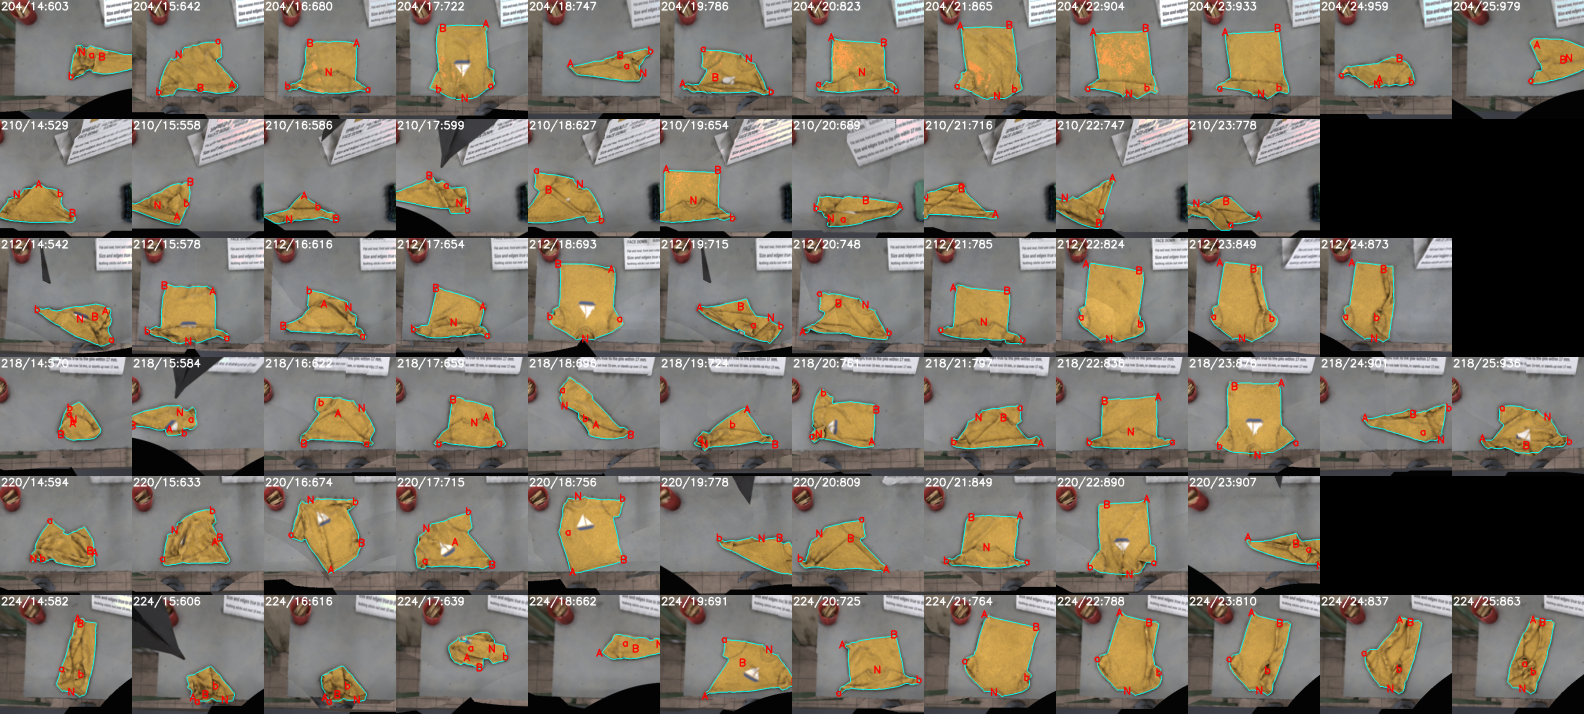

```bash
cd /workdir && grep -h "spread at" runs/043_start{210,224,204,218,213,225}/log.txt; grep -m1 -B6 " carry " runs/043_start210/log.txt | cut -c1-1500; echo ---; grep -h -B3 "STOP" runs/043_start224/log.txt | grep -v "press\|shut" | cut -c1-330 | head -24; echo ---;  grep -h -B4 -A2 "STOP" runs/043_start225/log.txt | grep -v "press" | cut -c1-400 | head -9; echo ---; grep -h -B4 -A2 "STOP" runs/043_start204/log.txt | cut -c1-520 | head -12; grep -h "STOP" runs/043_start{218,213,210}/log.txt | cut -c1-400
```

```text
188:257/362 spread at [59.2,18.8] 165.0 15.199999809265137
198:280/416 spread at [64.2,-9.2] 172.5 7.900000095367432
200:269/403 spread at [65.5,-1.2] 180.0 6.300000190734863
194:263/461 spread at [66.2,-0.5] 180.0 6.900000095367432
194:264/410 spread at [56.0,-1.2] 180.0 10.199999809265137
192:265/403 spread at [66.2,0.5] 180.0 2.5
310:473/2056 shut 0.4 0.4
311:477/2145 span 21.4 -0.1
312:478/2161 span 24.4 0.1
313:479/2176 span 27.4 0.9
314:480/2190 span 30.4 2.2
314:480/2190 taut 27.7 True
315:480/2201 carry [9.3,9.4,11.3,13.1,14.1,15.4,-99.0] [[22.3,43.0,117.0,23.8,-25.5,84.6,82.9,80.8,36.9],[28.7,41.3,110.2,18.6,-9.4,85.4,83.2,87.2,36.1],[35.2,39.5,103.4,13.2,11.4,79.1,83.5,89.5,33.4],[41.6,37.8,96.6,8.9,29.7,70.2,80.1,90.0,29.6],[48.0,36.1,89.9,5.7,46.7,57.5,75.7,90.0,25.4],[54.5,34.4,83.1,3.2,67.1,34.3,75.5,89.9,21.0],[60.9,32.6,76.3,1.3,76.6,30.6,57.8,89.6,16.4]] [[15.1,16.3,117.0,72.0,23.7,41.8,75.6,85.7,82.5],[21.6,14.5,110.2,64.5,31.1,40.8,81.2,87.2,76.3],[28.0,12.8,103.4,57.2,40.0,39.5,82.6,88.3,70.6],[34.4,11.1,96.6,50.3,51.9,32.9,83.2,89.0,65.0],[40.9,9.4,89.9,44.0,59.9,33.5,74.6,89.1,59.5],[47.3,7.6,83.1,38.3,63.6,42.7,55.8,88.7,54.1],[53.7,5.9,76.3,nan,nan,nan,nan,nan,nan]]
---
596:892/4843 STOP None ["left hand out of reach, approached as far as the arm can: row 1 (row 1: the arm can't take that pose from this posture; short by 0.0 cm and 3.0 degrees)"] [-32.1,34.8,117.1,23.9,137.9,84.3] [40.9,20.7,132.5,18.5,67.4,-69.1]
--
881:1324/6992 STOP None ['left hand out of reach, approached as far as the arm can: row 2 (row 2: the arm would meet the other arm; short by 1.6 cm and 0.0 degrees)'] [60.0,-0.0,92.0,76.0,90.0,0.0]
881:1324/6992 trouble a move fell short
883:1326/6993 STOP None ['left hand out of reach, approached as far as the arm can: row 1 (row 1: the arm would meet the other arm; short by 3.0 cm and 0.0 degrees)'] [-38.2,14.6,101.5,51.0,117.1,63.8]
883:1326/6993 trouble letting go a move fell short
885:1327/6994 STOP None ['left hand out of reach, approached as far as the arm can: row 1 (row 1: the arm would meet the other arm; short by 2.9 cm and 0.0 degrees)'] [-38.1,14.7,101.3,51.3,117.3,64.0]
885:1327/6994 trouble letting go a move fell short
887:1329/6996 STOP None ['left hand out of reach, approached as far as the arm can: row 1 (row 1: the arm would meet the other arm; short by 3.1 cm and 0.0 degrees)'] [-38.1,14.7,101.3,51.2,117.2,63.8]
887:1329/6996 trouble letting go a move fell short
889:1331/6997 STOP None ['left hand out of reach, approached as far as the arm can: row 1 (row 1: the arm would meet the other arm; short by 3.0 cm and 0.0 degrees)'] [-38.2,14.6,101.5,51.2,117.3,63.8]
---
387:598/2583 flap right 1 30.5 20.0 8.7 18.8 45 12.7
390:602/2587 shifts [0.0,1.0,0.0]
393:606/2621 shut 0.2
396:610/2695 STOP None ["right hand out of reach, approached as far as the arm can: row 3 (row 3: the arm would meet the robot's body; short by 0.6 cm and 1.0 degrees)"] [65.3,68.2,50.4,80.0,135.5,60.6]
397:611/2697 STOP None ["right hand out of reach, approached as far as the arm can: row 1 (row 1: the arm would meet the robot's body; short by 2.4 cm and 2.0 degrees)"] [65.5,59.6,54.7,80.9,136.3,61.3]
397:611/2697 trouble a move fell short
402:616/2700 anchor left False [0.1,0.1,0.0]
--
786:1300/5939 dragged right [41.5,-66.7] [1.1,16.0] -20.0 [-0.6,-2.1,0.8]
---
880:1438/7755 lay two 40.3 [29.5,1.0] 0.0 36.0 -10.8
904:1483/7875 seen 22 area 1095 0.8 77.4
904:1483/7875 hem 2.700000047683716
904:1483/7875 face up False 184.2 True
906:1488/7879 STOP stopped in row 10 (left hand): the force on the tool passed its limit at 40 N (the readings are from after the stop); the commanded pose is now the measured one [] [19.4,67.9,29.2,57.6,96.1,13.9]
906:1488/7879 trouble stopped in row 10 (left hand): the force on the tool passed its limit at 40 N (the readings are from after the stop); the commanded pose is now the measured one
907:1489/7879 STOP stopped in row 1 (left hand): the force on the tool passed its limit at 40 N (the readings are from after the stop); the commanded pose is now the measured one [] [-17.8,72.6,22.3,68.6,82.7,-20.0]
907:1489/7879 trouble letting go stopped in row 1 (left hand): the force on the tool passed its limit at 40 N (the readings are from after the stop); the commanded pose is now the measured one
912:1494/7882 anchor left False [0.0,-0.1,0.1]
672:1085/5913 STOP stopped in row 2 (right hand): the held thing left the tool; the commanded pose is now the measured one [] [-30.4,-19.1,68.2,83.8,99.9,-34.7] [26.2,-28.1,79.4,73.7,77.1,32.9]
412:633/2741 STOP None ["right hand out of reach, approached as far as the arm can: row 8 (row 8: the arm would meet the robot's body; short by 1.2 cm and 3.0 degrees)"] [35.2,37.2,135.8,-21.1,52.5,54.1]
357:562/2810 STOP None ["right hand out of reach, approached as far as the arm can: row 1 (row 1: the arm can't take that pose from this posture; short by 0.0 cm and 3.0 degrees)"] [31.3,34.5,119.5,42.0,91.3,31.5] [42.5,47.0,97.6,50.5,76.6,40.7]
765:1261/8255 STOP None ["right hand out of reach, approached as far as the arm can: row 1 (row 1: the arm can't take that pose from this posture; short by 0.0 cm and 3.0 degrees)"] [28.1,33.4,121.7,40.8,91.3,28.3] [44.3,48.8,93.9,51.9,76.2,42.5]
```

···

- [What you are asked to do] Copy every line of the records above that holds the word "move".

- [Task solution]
881:1324/6992 trouble a move fell short
883:1326/6993 trouble letting go a move fell short
885:1327/6994 trouble letting go a move fell short
887:1329/6996 trouble letting go a move fell short
397:611/2697 trouble a move fell short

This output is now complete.